Wulf Garde besuchte Schützlinge in Tschernobylregion

Großhansdorf Am kommenden Sonntag, 26. April jährt sich die Nuklearkatastrophe von Tschernobyl zum 29. Mal. Wulf Garde, Initiator des Vereins „Pryvit – Hilfe für Tschernobyl-Kinder“ macht sich bis zu zwei Mal jährlich ein eigenes Bild von der Lebenssituation und der Gesundheit der Kinder in den besonders stark verstrahlten Regionen im Norden der Ukraine.
130 Kilometer von Kiew entfernt besuchte Wulf Garde seine Schützlinge. In diesem Februar war es insgesamt sein sechster Besuch. Elf Tage verbrachte der 72-Jährige mit seinen Kollegen in der Region Narodichi und besuchte insgesamt 38 Kinder. Zwar befindet sich die Ortschaft nicht innerhalb der 30-Kilometer-Sperrzone um Tschernobyl. Dennoch ist die Region eine der am stärksten kontaminierten Gegenden. Die meisten der Dörfer dort sind verlassen. Abhängig von der gesundheitlichen Verfassung, der familiären und wohnlichen Situation werden sechszehn der bedürftigsten Kinder ausgewählt, um Ende Juli nach Großhansdorf zu kommen. „Ich bin jedes Mal wieder schockiert von der Wohnsituation. Häuser kann man das kaum nennen“, berichtet Garde. Trotz der großen Armut herrsche in den Familien eine friedliche und ausgeglichene Atmosphäre. Und das, obwohl oftmals Großfamilien mit rund sechs Kindern und den Großeltern auf engstem Raum zusammen wohnen.

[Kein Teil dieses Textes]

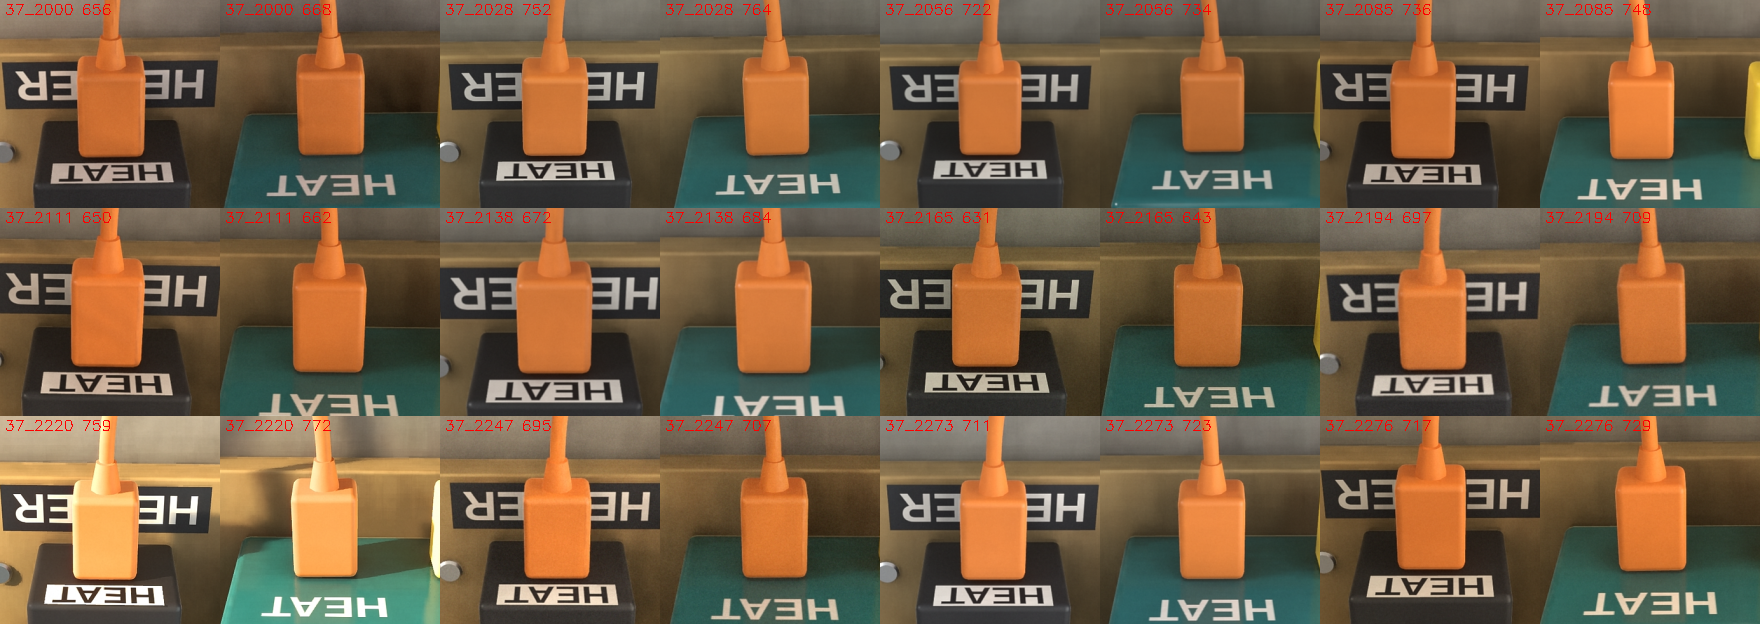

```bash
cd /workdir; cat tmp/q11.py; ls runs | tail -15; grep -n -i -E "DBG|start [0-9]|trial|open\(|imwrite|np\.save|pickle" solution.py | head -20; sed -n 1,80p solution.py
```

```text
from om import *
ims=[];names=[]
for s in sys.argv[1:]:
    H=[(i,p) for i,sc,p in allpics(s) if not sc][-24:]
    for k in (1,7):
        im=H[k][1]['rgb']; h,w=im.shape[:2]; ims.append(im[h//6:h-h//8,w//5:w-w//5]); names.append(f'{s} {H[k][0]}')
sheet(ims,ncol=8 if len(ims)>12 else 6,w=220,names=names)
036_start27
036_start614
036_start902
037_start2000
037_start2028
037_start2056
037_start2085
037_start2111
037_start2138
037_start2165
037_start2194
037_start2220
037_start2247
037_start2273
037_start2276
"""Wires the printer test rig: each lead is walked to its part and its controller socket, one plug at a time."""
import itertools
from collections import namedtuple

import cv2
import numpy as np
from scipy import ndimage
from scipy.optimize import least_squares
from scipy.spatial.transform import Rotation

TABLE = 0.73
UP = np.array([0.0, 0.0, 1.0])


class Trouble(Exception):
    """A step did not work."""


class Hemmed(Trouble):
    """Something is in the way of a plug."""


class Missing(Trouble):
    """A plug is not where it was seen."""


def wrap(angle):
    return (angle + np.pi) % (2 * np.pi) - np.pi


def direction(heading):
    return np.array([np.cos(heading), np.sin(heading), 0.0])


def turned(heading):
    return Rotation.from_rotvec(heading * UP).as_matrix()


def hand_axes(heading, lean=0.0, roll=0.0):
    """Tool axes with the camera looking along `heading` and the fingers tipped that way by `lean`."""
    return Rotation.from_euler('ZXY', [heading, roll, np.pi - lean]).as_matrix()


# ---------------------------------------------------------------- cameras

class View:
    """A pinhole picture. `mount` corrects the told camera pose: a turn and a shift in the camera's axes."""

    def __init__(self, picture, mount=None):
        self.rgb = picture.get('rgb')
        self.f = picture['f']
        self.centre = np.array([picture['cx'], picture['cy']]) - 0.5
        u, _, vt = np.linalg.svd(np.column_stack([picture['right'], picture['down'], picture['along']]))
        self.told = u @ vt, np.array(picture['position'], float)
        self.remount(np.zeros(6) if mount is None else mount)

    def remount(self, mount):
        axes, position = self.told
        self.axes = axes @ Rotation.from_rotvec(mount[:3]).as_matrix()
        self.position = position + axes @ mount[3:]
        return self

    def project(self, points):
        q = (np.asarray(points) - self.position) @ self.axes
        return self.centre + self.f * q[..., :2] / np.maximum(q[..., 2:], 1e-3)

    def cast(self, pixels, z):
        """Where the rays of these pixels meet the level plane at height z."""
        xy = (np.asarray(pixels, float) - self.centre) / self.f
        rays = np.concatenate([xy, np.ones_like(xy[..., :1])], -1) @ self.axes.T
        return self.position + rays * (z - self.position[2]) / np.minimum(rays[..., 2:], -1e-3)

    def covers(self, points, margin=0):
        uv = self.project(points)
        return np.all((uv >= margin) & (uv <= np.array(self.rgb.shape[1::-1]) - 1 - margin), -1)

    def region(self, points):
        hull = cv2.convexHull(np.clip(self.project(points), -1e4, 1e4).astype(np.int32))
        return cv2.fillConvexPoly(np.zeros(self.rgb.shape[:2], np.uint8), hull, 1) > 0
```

Und Garde sah etliche Kinder mit sehr schweren Behinderungen. „Die Probleme werden mit den nächsten Generationen weiter zunehmen“, meint Garde und betont dabei die schlimmen Auswirkungen der Spätschäden. Von der ersten Generation nach dem Super-Gau hätten circa zehn Prozent der Menschen gesundheitliche Schäden, bei der zweiten seien es bereits 90 Prozent. Wulf Garde studierte Physik, mit dem Schwerpunkt Atomphysik. Ende Juli werden zum vierten Mal Kinder aus der Region um Tschernobyl in Großhansdorf ankommen, um sich drei Wochen lang zu erholen. Auf dem Plan steht eine ausgewogene, vitaminreiche Ernährung, Arztbesuche und ein Gang zum Optiker.
Der pensionierte Lehrer hat sich mit dem Verein einen großen Traum erfüllt – den Kindern um Tschernobyl ein schönes Erlebnis zu bereiten, an das sie später noch gerne zurückdenken sollen. Jährlich werden dafür rund 24.000 Euro benötigt. Der auf ehrenamtlicher Arbeit basierende Verein ist auf Spenden angewiesen. (stb)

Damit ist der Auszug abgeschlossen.